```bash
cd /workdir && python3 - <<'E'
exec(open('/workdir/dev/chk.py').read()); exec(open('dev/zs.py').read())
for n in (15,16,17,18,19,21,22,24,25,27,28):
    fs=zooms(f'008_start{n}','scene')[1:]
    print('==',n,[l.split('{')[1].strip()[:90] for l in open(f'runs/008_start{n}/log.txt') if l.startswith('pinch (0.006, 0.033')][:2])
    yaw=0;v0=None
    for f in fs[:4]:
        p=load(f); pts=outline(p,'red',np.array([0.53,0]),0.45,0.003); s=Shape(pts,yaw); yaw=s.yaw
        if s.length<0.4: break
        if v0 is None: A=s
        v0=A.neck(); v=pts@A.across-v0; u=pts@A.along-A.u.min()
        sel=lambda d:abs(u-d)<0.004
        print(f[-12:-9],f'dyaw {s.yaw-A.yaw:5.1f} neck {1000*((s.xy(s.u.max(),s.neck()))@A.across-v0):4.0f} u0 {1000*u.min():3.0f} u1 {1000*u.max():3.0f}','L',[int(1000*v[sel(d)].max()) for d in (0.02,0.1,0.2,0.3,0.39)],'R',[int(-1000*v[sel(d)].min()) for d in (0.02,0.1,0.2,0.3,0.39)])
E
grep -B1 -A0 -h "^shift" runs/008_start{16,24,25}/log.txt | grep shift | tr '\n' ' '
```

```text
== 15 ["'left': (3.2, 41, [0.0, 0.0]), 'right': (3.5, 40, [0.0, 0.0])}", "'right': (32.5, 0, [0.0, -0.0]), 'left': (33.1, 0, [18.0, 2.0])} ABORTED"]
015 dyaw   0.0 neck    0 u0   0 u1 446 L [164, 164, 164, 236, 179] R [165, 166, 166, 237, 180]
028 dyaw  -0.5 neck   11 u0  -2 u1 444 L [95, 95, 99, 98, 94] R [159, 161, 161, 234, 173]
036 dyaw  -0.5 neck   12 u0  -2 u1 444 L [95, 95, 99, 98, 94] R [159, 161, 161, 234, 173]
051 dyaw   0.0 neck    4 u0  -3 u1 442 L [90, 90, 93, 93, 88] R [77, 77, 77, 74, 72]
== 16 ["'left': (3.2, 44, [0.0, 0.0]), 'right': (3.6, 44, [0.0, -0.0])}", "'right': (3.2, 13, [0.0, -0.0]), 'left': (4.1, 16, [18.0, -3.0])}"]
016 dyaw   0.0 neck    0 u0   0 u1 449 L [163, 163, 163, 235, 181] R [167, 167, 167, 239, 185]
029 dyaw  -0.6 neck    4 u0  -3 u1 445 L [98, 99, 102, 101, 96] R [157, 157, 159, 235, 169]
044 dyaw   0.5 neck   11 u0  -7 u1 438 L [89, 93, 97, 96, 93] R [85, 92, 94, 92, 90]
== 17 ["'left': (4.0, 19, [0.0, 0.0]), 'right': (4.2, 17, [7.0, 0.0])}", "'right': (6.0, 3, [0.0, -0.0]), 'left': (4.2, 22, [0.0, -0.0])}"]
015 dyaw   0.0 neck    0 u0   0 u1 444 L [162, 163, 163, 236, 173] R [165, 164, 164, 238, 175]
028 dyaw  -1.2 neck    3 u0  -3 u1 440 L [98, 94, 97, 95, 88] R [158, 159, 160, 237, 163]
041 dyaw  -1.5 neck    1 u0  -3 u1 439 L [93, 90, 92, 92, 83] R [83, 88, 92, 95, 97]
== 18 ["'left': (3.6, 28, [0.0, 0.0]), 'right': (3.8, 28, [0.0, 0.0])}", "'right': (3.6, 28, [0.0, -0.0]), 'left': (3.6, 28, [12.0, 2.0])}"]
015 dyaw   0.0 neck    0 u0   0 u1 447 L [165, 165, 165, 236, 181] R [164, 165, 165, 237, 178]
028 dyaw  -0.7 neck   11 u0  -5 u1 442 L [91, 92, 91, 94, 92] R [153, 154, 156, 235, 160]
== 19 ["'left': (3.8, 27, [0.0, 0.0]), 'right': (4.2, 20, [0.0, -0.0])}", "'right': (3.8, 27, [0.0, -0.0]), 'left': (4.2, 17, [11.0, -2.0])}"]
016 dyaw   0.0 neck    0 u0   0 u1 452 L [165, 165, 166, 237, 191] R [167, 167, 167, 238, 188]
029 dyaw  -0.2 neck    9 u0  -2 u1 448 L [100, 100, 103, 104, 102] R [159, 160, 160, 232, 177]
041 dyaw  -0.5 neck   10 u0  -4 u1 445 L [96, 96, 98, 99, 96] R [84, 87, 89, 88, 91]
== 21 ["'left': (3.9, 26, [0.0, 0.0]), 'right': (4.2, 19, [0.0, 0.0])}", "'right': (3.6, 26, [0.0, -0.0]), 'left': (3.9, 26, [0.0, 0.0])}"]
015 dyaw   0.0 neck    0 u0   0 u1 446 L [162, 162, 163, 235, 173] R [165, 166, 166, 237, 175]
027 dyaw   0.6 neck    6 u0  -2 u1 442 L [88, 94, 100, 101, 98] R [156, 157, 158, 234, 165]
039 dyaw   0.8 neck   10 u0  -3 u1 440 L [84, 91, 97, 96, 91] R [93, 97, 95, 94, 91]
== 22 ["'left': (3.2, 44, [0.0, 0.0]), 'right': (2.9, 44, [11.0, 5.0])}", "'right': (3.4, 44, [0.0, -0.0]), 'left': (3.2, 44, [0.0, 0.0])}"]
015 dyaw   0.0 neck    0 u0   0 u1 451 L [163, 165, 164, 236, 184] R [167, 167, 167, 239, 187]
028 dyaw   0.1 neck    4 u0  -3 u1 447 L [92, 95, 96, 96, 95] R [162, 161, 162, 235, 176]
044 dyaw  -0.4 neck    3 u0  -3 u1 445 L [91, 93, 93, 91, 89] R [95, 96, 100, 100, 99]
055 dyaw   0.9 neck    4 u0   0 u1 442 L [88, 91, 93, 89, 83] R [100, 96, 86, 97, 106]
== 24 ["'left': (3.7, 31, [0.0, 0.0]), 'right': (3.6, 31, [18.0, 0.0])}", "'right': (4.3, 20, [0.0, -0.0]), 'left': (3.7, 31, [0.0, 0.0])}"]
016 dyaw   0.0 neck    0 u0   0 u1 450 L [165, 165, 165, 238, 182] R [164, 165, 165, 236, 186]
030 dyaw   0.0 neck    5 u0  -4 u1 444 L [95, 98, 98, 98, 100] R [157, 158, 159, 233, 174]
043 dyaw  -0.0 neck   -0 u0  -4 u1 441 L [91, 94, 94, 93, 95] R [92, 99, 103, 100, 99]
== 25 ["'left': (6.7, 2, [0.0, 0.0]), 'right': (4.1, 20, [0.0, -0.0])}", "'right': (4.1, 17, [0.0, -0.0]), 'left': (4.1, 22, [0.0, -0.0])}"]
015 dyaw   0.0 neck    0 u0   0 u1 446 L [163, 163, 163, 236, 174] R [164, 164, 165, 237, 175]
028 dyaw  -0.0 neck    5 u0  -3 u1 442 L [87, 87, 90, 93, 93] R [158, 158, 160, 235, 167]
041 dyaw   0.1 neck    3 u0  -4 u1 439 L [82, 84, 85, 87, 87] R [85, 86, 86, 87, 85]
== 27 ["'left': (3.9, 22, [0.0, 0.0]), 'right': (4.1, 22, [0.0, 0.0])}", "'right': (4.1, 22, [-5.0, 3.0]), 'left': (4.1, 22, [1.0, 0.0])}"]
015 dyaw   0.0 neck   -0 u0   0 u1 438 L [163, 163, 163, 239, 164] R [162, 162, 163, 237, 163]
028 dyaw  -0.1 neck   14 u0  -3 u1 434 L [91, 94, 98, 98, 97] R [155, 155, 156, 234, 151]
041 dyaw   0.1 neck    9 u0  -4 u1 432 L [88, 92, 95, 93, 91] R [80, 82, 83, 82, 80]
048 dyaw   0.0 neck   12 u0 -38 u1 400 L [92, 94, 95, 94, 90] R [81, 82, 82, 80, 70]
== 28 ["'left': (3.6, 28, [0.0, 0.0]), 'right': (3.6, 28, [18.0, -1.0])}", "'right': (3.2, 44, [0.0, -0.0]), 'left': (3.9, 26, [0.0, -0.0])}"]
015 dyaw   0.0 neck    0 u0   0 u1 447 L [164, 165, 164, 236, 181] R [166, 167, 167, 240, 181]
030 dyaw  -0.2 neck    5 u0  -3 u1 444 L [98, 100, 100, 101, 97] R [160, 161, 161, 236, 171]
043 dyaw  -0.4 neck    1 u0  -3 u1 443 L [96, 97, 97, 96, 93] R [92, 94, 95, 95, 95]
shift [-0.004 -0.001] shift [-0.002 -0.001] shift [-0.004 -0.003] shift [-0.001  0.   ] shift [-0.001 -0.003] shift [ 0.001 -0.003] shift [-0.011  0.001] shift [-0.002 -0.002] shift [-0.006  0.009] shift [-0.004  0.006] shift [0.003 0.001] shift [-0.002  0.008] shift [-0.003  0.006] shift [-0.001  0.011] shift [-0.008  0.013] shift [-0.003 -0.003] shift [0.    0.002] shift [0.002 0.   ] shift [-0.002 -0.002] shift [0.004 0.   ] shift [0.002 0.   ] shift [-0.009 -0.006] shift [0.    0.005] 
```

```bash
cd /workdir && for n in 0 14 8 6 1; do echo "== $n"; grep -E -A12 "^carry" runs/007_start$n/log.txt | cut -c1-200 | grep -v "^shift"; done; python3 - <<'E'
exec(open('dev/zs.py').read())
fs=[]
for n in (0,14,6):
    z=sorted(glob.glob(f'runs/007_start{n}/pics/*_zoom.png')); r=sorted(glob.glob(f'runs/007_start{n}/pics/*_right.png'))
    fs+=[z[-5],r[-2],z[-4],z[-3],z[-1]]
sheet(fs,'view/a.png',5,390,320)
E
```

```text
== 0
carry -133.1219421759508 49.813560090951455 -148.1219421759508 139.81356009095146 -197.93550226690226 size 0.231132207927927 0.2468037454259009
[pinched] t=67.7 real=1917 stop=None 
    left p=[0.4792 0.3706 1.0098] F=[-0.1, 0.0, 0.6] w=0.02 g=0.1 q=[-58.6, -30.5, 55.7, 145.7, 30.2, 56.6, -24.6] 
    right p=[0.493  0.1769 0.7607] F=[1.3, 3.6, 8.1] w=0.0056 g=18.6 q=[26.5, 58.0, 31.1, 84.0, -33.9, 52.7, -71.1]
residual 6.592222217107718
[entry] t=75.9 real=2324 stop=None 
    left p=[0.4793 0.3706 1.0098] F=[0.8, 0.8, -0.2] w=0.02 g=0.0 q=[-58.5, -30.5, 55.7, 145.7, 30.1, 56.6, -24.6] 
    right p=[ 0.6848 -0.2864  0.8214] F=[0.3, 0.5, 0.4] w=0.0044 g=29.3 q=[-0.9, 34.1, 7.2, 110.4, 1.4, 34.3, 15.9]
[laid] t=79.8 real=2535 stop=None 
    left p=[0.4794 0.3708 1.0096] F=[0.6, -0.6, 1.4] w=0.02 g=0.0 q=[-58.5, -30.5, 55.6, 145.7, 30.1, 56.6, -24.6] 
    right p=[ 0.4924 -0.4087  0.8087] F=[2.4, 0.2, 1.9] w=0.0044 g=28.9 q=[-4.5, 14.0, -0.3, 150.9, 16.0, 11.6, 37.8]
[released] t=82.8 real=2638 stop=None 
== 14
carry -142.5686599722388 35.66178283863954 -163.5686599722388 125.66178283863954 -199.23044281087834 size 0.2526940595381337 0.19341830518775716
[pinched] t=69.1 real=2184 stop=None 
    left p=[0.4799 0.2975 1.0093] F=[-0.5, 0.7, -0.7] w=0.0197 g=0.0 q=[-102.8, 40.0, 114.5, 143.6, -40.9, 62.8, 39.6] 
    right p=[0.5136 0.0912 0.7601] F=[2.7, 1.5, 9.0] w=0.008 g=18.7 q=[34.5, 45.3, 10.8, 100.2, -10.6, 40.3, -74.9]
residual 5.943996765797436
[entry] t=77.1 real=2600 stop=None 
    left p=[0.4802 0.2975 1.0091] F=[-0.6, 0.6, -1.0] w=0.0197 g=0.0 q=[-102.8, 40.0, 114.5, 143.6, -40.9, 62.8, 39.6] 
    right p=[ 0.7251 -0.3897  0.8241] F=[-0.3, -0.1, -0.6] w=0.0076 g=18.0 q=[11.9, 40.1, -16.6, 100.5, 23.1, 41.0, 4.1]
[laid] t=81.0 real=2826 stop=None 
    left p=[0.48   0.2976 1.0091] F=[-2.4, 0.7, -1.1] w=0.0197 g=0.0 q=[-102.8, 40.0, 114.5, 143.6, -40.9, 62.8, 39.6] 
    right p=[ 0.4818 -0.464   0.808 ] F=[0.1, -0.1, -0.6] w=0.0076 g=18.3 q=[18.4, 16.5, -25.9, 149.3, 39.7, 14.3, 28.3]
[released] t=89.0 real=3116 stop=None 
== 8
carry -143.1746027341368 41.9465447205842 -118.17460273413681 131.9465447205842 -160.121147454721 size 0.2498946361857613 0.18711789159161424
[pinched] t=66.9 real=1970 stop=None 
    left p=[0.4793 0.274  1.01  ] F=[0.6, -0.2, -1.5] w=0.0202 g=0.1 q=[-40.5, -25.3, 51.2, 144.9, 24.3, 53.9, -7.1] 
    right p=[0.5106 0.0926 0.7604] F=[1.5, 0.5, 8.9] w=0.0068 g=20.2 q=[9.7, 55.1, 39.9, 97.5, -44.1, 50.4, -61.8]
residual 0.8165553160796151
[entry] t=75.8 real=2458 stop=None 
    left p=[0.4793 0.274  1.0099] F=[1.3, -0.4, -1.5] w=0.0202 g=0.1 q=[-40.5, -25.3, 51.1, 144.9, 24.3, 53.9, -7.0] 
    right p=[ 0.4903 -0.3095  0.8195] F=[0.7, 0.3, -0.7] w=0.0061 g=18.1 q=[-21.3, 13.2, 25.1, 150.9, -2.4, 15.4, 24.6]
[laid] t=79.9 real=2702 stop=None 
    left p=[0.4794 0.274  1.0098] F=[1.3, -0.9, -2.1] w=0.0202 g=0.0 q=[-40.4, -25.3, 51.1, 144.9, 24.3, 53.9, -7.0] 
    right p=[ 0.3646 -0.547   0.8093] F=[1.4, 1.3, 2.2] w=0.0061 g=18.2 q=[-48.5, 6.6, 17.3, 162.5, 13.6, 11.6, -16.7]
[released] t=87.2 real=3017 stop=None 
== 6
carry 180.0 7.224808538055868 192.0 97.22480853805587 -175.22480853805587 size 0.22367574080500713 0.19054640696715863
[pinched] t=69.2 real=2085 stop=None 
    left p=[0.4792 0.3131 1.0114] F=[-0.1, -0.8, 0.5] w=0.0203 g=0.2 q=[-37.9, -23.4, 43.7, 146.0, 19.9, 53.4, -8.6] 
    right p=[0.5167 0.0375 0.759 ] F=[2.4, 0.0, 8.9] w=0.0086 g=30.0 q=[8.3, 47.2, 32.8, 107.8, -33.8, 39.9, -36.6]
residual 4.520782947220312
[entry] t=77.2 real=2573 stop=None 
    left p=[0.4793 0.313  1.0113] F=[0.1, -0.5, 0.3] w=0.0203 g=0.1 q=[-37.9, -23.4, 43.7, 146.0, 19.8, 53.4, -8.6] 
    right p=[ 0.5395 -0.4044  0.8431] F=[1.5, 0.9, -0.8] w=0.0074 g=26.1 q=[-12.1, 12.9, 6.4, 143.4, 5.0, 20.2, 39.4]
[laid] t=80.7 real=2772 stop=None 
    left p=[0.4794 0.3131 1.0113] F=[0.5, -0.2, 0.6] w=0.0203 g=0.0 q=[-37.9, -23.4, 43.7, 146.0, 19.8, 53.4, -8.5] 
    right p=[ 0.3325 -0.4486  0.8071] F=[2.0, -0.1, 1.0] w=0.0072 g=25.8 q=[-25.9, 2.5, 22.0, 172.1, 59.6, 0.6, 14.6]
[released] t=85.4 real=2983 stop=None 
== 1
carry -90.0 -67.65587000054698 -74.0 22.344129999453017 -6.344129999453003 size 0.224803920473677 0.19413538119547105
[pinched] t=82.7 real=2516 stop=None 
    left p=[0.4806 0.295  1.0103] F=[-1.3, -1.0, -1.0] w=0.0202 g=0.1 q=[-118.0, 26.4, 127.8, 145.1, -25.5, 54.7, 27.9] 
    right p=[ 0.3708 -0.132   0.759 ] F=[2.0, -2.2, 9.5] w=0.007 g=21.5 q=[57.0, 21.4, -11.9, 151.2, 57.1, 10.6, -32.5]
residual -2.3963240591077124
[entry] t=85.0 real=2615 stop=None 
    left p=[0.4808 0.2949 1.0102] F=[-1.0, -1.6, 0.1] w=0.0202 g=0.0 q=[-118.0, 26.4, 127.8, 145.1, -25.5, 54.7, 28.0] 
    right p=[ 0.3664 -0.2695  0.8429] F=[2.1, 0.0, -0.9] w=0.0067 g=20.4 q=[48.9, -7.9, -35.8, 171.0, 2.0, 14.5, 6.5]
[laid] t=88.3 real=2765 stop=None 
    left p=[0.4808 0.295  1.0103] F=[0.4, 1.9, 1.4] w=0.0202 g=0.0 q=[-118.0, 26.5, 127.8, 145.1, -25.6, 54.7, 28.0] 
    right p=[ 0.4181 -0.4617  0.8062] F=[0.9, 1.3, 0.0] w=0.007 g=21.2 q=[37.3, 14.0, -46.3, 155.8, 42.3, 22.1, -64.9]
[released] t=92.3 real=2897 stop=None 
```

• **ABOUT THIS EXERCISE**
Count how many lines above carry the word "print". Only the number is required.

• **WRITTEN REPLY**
2